UNRWA is indeed the only agency that reminds the international community of its obligations towards the Palestinians displaced in 1948 and 1967, and its distancing from Palestinian activities in the camps is protected by its neutrality clause. However, the agency’s operations, attitude and response, while evolving over time and depending upon the political context, evokes stronger perceptions by Palestinians who never fully trusted UNRWA. Resulting Palestinian hostility toward the UN extended to UNRWA,” Irafn notes. “To many refugees, the agency was simply the local face of the Western-dominated “international community” that oversaw the United Nations.” Within this context in the 1970s, Palestinians working with UNRWA were perceived as traitors by other refugees.

When the PLO turned to diplomacy, leader Yasser Arafat leveraged UNRWA as “an important component of the PLO’s internationalist strategy” at a time when guerrilla tactics had not yet been completely abandoned.
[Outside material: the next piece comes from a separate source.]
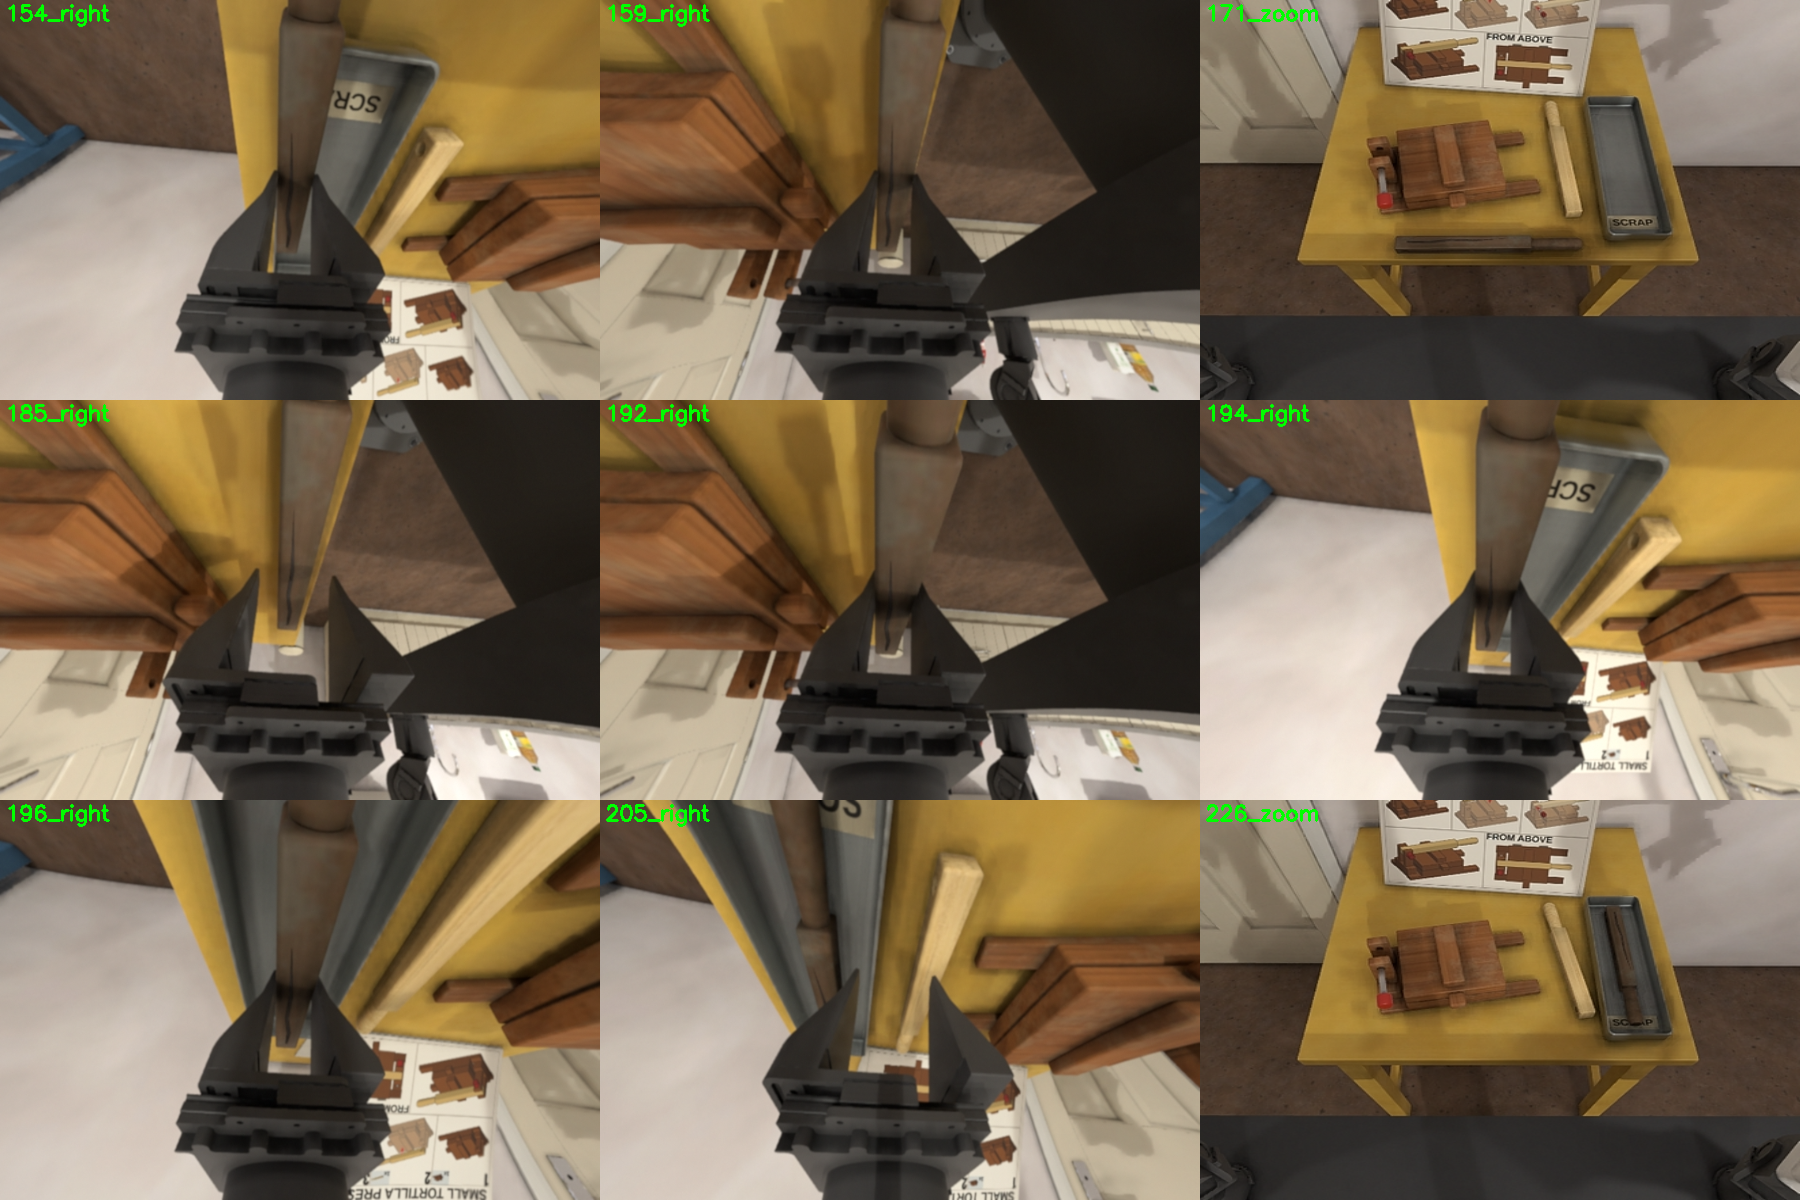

As a result of PLO efforts at the UN General Assembly, and UNRWA’s recognition of the PLO in 1974 after the latter first adopted the two-state politics, UNRWA’s work “became increasingly enmeshed with the UNGA’s moves to address and excavate the Palestinian situation.”

In the epilogue, Irfan writes, “UNRWA’s work reflects the geographical scope of the Palestine issue and its ultimate grounding in dispossession, displacement, and dispersal,” noting that the Palestinian refugee’s struggle “has always been at least as much about rights as it is about territory.” As the genocide in Gaza unfolds, Irfan’s research on how UNRWA and the UN aided the depoliticisation of Palestinians’ political rights is more relevant than ever.